Apakah kemudian PDI-P suaranya akan ke Kaji, secara singkat bagi saya Megawati punya kenangan yang ‘cukup’ buruk pada Pilpres 2004 ketika berpasangan dengan Hasyim Muzadi. Ternyata semua tahu bahwa suara NU di bawah Hasyim MUzadi tidak begitu solid untuk memenangkan Megawati, tetapi isu yang berkembang akhir-akhir ini sentimen ‘perempuan’ bakal digadang-gadang untuk mempertemukan arus besar ini. Lantas apakah Partai Golkar akan mengalihkan suaranya ke pasangan Kaji, kemungkinannya memang cukup besr jika asumsi yang didasarkan adalah asumsi Nasioanal, akan tetapi mau tidak mau Jawa Timur memiliki kultur politik yang berbeda dengan provinsi lainnya.
Kadang kultur politik ini lah yang membuat matematika politik agak susah untuk di kuantifikasikan alam angka yang cukup dekat untuk diprediksi, salah satu contohnya ketika lembaga survey seperti LSI dan Kompas serta SCTV memprediksi siapa yang bakal memperoleh suara terbanyak. yang mereka temukan adalah pasangan Karsa dan KAji serta Salam kemudian SR lantas Achsan. Namun ketika 23 JUli bergulir, semua berbeda, yaitu tidak satupun dari pasangan calon mencapai angka 30% kemudian yang mencengangkan adalah capaian pasangan SR melampaui Salam.

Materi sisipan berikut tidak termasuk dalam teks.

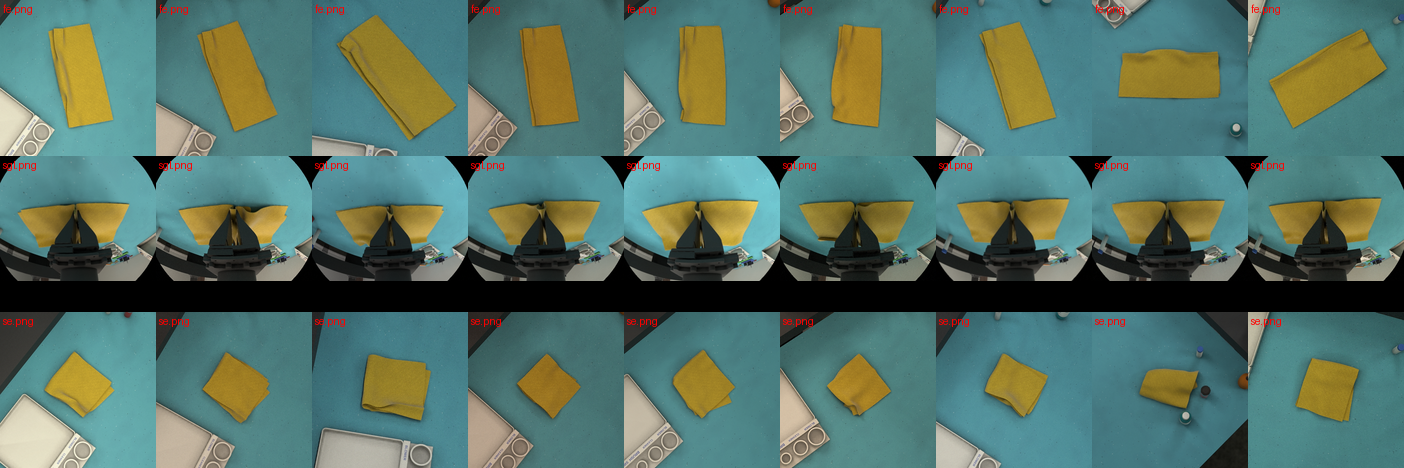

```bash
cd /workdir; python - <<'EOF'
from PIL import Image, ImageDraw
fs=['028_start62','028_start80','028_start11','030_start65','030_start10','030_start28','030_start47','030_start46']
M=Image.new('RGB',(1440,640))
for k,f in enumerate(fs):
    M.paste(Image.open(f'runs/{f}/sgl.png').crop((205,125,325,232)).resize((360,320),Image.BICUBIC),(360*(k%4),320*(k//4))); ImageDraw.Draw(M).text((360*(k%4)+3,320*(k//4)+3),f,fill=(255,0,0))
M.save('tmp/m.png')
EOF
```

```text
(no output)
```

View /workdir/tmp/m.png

Namun saya tetap meyakini bahwa variable budaya adalah variabel yang dominan yang saat ini belum memiliki alat ukur yang valid atas korelasinya dengan politi. Karena seingat saya Karl Marx pun belum selesai berbicara tentang ‘despotisme asia’ yang jelas berbeda dengan despotisme eropa.
Masyarakat Jatim memiliki aspek kultural yang sangat unik dibandingkan dengan daerah lain, walaupun terkadang kekuatan kapital/pemodal berupaya merubah variabel unik ini.
Artinya teori behavorialisme yang biasa dipakai dalam studi perilaku politik untuk dapt memprediksi siapa yang akan memenangkan sebuah pertarungan ‘election’ perlu dikoreksi kembali, karena variabel subjek poiltik selalu ber ubah-ubah serta tidak statis.